Shapes are drawn using the currently assigned brush. Click here for full documentation of the brushes module.
# example of drawing a circle in the center of the screen
from badgeware import screen, brushes, shapes
# enable antialiasing for lush smooth edges
screen.antialias = Image.X4
def update():
# clear the background
screen.brush = brushes.color(20, 40, 60)
screen.clear()
# draw the circle
screen.brush = brushes.color(0, 255, 0)
screen.draw(shapes.circle(80, 60, 20))Shapes can also be given a transformation matrix to adjust their scale, rotation, and skew - this is very useful for creating smooth animations. Click here for full documentation of the Matrix class.
# example of animating a rotating rectangle
from badgeware import screen, brushes, shapes
# enable antialiasing for lush smooth edges
screen.antialias = Image.X4
def update():
# clear the background
screen.brush = brushes.color(20, 40, 60)
screen.clear()
# transform and draw the rectangle
screen.brush = brushes.color(0, 255, 0)
rectangle = shapes.rectangle(-1, -1, 2, 2)
rectangle.transform = Matrix().translate(80, 60).scale(20, 20).rotate(io.ticks / 100)
screen.draw(rectangle)The Image class can load images from files on the filesystem which can then be blitted onto the screen. Click here for full documentation of the Image class.
# example of loading a sprite and blitting it to the screen
from badgeware import screen, brushes, Image
from lib import SpriteSheet
# load an image as a sprite sheet specifying the number of rows and columns
mona = SpriteSheet(f"assets/mona-sprites/mona-default.png", 7, 1)
def update():
# clear the background
screen.brush = brushes.color(20, 40, 60)
screen.clear()
# blit the sprite at 0, 0 in the spritesheet to the screen
screen.blit(mona.sprite(0, 0), 10, 10)
# scale blit the sprite at 3, 0 in the spritesheet to the screen
screen.scale_blit(mona.sprite(0, 0), 50, 50, 30, 30)The PixelFont class provides functions for loading pixel fonts, which can then be used to render text onto images. Click here for full documentation of the PixelFont class.

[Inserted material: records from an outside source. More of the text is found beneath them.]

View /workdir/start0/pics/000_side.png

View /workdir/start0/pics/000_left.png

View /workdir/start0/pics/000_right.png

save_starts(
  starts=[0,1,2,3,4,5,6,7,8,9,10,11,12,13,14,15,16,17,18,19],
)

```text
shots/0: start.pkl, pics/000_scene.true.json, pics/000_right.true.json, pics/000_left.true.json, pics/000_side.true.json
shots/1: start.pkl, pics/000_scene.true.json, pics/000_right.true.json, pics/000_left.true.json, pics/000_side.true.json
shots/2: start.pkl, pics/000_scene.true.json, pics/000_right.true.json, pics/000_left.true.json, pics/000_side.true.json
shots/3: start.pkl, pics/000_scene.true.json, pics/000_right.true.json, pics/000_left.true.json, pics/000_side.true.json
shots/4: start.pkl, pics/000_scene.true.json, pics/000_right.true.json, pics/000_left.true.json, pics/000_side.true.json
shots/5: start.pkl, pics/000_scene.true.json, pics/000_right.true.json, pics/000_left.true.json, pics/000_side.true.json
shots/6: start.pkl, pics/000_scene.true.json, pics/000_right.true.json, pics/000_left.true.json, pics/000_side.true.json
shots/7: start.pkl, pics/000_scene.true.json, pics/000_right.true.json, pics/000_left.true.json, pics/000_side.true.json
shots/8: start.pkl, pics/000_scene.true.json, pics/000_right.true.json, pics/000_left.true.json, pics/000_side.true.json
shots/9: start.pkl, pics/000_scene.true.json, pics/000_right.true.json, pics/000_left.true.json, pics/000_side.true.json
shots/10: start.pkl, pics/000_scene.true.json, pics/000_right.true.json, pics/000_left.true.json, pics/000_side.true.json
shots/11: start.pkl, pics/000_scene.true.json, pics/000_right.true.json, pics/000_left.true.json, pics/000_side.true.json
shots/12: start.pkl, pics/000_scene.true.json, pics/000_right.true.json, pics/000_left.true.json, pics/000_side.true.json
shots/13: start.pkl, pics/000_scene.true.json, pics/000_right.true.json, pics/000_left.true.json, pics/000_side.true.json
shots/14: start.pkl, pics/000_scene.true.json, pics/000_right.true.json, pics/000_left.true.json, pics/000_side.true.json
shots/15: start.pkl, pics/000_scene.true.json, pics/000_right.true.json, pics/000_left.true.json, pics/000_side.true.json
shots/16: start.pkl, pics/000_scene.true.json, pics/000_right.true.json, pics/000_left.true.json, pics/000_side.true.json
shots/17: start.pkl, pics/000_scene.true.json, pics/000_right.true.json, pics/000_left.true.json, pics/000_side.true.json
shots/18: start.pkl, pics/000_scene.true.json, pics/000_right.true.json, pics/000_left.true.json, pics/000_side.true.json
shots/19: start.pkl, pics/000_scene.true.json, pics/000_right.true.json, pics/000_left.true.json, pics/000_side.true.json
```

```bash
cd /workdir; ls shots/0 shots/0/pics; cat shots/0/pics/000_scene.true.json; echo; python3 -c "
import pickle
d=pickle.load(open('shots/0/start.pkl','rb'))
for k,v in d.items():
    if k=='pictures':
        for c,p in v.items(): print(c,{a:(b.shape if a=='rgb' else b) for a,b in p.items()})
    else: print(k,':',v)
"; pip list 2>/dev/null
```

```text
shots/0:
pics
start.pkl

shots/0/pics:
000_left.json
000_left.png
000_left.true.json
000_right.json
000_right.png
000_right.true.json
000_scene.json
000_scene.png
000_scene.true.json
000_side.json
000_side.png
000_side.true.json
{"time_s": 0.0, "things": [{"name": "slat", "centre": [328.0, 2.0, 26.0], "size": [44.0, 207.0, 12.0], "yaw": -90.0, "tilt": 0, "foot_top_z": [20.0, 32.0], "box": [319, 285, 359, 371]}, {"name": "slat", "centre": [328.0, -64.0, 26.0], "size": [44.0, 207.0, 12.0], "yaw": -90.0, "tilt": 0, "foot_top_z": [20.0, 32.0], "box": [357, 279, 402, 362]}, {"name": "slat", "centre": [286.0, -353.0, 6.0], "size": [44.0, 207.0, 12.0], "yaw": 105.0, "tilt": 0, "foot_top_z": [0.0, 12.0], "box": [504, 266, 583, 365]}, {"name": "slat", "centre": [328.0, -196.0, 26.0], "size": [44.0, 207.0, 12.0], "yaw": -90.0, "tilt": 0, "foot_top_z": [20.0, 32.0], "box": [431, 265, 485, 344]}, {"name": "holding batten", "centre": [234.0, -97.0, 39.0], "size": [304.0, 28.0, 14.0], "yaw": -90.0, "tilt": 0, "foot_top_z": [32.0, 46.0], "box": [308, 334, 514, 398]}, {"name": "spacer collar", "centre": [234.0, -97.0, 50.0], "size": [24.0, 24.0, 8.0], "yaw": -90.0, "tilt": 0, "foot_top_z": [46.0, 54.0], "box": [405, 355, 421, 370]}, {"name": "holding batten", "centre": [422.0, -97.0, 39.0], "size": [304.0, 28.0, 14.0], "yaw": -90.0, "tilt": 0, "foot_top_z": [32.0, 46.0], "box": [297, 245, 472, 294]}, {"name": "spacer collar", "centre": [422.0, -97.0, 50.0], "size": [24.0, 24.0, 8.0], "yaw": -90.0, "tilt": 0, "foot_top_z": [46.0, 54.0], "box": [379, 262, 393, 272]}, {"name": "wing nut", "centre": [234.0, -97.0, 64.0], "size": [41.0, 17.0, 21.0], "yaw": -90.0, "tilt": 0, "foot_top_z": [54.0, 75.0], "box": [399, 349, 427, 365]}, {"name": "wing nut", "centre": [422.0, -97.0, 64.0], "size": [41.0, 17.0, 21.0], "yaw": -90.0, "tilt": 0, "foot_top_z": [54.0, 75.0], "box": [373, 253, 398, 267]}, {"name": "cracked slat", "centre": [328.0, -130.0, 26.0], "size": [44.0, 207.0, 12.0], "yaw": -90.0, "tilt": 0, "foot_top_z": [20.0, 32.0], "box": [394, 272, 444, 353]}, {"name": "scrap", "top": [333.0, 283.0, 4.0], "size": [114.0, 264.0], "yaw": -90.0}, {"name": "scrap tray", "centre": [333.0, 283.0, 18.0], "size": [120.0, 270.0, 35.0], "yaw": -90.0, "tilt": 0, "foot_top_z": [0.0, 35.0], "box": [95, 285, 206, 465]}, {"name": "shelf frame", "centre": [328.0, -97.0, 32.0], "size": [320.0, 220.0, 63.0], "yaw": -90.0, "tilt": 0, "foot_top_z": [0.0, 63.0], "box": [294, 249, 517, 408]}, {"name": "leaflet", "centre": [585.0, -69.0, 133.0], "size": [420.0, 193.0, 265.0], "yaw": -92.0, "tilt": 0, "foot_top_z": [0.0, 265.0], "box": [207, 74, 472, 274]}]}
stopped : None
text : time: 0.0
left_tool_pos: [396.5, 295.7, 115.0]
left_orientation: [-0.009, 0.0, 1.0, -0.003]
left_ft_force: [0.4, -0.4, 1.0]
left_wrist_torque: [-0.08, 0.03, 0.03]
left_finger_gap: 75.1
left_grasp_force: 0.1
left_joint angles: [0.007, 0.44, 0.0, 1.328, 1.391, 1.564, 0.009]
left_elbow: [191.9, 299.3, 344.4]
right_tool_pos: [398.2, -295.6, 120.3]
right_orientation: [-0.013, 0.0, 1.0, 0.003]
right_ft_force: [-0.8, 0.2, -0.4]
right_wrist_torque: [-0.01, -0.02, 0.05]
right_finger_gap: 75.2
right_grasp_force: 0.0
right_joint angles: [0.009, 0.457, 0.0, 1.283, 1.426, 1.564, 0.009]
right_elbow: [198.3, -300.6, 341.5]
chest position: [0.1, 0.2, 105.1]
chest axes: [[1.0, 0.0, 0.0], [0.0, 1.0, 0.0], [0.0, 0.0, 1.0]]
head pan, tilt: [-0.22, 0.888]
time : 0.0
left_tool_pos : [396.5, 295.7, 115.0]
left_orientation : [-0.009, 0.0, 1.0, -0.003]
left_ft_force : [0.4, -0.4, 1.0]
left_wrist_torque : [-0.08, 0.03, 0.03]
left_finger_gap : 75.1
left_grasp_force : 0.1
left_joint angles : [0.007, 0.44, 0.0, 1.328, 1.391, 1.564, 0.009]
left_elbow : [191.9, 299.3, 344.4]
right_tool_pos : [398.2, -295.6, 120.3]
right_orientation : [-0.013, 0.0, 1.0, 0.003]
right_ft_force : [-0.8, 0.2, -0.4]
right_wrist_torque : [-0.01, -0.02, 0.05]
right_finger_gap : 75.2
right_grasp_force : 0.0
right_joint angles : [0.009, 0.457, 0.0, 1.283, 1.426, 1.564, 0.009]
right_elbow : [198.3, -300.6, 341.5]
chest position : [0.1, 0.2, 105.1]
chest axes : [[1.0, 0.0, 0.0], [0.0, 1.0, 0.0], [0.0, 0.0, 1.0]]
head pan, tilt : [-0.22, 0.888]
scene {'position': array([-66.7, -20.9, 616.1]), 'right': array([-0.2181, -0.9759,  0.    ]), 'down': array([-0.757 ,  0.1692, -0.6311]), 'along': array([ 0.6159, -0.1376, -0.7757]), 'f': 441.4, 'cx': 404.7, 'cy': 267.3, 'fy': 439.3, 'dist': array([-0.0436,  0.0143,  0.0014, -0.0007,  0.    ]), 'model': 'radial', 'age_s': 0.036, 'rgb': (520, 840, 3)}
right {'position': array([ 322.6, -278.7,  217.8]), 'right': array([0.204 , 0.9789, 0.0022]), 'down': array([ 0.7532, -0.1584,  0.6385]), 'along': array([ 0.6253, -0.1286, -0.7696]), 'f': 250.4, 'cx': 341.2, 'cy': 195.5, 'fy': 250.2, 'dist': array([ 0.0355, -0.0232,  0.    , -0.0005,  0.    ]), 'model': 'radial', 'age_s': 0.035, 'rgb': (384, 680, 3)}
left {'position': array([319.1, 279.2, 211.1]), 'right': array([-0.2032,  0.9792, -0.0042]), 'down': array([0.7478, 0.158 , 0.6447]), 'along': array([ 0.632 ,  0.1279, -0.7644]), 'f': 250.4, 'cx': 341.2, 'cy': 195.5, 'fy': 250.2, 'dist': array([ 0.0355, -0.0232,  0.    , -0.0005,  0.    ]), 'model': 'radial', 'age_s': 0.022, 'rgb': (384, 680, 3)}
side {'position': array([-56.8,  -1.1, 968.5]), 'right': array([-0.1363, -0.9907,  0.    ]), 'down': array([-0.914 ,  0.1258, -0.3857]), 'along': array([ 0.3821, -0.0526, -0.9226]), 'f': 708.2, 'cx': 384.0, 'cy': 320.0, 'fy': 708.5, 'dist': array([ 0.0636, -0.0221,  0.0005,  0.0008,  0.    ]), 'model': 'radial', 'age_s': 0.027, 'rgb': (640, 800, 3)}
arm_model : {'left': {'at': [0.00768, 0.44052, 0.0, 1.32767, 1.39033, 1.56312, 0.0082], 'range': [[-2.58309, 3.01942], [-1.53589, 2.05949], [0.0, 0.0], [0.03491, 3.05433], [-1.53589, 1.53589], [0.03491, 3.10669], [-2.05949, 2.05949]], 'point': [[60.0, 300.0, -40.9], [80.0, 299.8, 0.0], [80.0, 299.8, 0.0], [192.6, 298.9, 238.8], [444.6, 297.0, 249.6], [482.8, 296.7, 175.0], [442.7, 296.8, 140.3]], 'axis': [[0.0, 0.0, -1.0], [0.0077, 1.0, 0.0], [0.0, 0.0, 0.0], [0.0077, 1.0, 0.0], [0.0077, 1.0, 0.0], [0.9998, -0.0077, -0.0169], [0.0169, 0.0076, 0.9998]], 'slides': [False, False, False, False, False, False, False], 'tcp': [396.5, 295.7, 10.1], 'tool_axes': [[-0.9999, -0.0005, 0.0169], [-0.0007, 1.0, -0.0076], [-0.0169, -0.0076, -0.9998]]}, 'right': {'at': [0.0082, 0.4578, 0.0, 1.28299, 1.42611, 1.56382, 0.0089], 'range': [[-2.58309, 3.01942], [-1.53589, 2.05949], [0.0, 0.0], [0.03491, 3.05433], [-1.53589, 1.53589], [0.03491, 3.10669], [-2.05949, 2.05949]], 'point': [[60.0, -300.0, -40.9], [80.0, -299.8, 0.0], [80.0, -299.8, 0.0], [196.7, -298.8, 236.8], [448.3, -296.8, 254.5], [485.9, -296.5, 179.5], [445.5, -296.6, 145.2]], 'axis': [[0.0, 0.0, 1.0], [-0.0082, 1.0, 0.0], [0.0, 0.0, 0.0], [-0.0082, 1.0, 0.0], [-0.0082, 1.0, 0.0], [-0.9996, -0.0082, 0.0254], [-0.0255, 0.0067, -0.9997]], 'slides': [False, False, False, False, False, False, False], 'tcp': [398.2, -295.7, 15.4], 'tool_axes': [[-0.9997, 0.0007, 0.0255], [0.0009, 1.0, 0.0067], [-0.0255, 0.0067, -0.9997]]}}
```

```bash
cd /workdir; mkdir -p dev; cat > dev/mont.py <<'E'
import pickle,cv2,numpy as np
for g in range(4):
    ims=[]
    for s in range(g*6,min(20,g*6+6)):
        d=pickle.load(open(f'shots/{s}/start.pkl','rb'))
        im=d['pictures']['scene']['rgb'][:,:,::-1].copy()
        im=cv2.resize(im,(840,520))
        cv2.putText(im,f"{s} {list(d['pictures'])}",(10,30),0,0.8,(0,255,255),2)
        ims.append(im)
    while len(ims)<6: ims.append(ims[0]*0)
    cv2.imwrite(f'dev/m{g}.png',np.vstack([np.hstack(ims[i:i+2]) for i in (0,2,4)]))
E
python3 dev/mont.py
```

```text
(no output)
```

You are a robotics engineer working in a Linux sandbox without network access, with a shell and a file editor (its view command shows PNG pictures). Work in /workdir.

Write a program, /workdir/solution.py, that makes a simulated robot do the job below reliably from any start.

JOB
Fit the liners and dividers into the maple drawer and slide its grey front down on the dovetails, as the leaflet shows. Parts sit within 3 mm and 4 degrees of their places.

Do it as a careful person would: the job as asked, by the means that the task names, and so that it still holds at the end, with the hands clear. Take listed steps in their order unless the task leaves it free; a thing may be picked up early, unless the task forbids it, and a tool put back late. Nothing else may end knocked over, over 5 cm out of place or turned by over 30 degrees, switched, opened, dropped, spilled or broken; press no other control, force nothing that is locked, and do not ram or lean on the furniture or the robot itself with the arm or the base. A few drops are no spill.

There are thirty licensed pixel fonts included.
# example of drawing text to the screen
from badgeware import screen, PixelFont
screen.font = PixelFont.load("nope.ppf")
def update():
screen.brush = brushes.color(20, 40, 60)
screen.clear()
message = "this font rocks"
screen.brush(255, 255, 255)
screen.text(message, 10, 10)You can use the existing MicroPython functionality for wireless networking and bluetooth functionality.